P.S. As the topic is interested for many people, I suggest for all comers looking at interesting XRD pattern. I suggest calculating the crystallite size for this material to all people willing to do it. A particular "round robin" will come out of it. I warn that I have TEM and SEM results for this sample. "Everyone is welcome!"
Vladimir, even without doing any analysis, you can clearly see that your specimen has a wide (or a bimodal) distribution. The specimen is cassiterite (SnO2) as you forget to mention that, and there is also some impurity stuff. I add the XY for those that canot read binary proprietary files
If you never used the software why you say it hasn't a user-friendly interface? The WPPM method is not widely used for two main reasons:
* people on average do not read: 99% of the work is usually done by using a method that someone else (perhaps someone known) is using fro similarspecimens. So people keep using Scherrer formula
* it is not (and I want to stress the point here) a push-the-button technique. if the risk of getting bs out of a Rietveld refinement is, on average, 50% (as at least 50% of people use the Rietveld method or a Rietvel drefinemnt software as a black box), with WPPM the chances ramp up to 90%. A fit that look perfect for someone not in the field, might look terrible for someone working daily on microstructure analysis.. and details count here. it is not a matter of getting more or less the shape and the intensity correct. You should get to the point where you are confident that what you are doing is compatible with the data
... as expected we can model the pattern with two distributions... No way you can extract any microstructure information using Scherrer formula here
Vladimir, I wonder how you compare your XRD results with SEM results. SEM will never give you crystallite size values unless each particle is a single crystal and the sample is well-dispersed.
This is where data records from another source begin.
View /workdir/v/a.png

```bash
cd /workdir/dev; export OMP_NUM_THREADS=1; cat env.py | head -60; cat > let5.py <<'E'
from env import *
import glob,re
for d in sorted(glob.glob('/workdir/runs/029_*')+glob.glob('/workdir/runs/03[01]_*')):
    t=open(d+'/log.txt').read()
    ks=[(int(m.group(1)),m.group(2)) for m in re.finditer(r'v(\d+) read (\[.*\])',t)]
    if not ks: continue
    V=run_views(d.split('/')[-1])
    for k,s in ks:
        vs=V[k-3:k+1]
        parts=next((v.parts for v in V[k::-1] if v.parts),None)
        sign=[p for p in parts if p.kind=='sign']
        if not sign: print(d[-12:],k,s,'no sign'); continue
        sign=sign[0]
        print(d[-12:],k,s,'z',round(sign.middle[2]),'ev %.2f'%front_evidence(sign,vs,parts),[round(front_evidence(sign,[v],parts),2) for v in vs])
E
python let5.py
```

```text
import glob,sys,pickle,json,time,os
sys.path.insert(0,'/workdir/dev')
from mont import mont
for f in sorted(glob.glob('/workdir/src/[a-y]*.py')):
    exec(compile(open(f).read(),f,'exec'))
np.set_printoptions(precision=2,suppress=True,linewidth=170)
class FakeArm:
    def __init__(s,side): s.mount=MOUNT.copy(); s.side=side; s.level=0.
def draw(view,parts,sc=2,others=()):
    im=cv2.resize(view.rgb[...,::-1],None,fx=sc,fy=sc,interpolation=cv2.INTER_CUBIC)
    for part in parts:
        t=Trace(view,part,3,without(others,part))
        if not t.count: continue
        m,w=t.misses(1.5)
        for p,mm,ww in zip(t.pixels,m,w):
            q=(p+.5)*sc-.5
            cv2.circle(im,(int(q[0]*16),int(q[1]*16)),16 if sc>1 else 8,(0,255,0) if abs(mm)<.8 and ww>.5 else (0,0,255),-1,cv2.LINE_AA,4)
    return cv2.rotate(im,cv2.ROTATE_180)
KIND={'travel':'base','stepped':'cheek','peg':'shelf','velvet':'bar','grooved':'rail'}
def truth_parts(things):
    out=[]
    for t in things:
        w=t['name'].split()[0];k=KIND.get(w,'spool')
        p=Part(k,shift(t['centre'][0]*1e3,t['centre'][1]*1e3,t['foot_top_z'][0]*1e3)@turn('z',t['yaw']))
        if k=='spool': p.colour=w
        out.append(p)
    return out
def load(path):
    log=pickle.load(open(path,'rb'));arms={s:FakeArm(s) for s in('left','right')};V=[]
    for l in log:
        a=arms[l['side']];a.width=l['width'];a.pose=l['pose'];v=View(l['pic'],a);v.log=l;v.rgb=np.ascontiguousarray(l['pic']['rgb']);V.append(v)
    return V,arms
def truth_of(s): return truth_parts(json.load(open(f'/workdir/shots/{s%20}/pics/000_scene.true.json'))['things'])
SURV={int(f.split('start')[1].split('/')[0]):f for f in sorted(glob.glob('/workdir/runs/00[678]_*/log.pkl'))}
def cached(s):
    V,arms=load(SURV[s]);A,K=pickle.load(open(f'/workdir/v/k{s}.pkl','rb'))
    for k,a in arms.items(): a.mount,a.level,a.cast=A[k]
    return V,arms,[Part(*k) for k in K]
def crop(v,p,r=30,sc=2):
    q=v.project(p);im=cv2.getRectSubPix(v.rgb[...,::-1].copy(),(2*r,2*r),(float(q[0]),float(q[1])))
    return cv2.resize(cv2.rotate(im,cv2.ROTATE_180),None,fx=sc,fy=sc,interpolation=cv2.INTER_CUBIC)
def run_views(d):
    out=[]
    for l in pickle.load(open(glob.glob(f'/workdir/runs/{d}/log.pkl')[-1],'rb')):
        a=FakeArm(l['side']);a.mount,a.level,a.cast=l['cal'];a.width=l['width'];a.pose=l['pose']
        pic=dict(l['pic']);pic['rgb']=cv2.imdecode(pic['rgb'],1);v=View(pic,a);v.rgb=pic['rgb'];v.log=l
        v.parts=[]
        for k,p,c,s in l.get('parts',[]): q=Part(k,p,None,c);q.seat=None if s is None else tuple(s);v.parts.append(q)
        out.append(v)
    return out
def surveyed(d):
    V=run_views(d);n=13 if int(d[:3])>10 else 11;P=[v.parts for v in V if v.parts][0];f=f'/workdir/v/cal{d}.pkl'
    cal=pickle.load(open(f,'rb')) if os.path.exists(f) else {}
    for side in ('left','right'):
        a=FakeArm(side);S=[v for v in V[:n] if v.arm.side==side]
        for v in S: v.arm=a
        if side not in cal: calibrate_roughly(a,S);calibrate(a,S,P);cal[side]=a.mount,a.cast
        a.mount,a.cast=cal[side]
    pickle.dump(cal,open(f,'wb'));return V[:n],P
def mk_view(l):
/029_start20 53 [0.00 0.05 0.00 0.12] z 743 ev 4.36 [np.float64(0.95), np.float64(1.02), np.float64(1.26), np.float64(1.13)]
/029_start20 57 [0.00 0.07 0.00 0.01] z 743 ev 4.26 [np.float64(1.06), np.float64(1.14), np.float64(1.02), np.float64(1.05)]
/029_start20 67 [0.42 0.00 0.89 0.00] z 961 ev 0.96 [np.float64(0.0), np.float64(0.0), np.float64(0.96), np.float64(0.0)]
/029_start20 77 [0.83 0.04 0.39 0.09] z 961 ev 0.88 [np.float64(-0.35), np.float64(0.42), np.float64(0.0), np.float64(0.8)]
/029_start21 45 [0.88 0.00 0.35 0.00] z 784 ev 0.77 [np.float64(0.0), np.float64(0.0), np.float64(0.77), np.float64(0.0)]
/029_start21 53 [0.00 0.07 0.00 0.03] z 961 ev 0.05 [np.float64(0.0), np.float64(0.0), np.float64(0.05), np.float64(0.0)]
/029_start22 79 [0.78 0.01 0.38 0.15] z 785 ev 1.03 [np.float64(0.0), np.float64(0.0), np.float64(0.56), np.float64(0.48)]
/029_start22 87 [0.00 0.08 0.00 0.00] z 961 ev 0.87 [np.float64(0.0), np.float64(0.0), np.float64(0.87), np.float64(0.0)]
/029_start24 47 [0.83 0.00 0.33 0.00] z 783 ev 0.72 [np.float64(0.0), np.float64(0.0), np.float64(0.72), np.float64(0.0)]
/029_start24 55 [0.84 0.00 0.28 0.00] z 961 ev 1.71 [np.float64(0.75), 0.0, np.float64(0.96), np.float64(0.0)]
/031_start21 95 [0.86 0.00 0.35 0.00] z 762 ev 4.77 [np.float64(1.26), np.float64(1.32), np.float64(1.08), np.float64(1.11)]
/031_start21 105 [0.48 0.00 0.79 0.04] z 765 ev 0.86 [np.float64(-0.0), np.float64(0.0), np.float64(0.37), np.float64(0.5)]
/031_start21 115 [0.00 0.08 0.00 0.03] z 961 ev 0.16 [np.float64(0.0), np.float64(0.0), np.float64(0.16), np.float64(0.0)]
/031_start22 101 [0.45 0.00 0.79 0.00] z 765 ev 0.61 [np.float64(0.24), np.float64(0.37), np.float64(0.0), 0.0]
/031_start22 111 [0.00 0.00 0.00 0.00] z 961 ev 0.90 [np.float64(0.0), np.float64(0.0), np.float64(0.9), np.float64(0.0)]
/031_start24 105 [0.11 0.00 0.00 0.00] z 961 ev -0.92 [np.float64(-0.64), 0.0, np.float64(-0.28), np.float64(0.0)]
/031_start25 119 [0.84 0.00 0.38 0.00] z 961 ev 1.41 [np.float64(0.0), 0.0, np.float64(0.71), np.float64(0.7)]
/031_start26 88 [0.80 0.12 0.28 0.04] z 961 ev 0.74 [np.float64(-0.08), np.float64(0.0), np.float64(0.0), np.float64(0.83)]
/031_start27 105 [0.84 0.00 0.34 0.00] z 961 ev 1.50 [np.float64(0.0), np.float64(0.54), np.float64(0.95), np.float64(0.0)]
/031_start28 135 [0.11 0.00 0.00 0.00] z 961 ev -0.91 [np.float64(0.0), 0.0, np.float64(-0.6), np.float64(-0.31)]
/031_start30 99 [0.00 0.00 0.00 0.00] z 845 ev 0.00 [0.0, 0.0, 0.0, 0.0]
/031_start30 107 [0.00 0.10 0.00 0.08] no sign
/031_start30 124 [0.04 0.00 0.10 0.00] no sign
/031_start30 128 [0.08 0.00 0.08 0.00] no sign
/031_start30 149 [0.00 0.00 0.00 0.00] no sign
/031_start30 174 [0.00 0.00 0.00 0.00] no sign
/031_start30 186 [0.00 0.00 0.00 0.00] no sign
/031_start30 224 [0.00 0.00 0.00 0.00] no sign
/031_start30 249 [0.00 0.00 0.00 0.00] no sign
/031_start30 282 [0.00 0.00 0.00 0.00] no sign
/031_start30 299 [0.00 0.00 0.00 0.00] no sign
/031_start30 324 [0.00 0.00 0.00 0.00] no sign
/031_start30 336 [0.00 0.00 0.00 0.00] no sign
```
Suchitra, first of all "Never say never". Did I say anything about comparison of XRD and SEM results? I said that I have SEM and TEM results for this sample! Using the SEM images you can estimate the homogeneity of the material. And of course the SEM result gives information about morphology and chemistry of crystallites
Excellent topic/question Arvind Kumar of BHU! I have a lot to read and absorb. I somehow missed this awesome discussion. I'll be back after studying it all. Thanks to all participants. Happy 4th! The Birth-Day of Democracy!
"my two bits" time! Right Matteo? This discussion "stretches a mile". Took me a few minutes just opening them all up. Good stuff!
I see 720 views and 66 answers. You folks ought to at least click the "green arrow" right below the question to indicate that it is an interesting topic. This will circulate the discussion more in the network and get more informed participants. Also feel free to click the "green" & "red" arrows below each response. We are all adults here and none of us will take it as a personal affront if one of us clicks the "red" arrow. I always click the "green" arrow for participation. I choose to contest in content only. I appreciate all points of view. I have a huge appetite for information. Thanx a million!
I agree with Ravi. Maybe we will agree with the following assertion? Traditional XRD methods (along with phase identification, quantitative phase analyses, refinement of unit cell parameters, refinement of atomic positions and site occupancies) allow estimating the average size of crystallites (taking into account features of a diffraction profile and diffractometer configuration). As a rule, the average crystallite size calculated with using XRD method is in a good agreement with results of TEM method at the crystallite sizes less than 50-60 nm. If we want to receive more detailed and exact information on the crystallite sizes (taking into account real physical features of a crystal structure) we can (must?) to use a WPPM or similar methods. P.S. Every can place results of crystallite size calculation for sample 1 here or send me ([email protected]). And sorry for my English:)
Tapas Desai · University of Texas at Arlington - "Yes, XRD is known to underestimate particle size"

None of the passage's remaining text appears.